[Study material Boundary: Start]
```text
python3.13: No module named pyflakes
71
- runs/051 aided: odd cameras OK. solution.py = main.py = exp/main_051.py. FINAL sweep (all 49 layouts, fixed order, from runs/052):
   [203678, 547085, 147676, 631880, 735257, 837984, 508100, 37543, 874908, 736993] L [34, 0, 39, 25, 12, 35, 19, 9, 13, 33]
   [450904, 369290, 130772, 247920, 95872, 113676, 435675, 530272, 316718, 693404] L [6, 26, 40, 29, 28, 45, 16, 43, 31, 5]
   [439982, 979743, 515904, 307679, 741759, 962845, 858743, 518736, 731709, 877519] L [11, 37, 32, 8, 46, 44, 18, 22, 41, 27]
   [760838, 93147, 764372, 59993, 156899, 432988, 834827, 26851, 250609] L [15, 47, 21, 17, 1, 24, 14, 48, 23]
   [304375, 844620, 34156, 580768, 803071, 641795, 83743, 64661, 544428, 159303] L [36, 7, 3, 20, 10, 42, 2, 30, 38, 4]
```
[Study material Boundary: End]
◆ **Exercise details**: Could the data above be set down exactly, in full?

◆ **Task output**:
```text
python3.13: No module named pyflakes
71
- runs/051 aided: odd cameras OK. solution.py = main.py = exp/main_051.py. FINAL sweep (all 49 layouts, fixed order, from runs/052):
   [203678, 547085, 147676, 631880, 735257, 837984, 508100, 37543, 874908, 736993] L [34, 0, 39, 25, 12, 35, 19, 9, 13, 33]
   [450904, 369290, 130772, 247920, 95872, 113676, 435675, 530272, 316718, 693404] L [6, 26, 40, 29, 28, 45, 16, 43, 31, 5]
   [439982, 979743, 515904, 307679, 741759, 962845, 858743, 518736, 731709, 877519] L [11, 37, 32, 8, 46, 44, 18, 22, 41, 27]
   [760838, 93147, 764372, 59993, 156899, 432988, 834827, 26851, 250609] L [15, 47, 21, 17, 1, 24, 14, 48, 23]
   [304375, 844620, 34156, 580768, 803071, 641795, 83743, 64661, 544428, 159303] L [36, 7, 3, 20, 10, 42, 2, 30, 38, 4]
```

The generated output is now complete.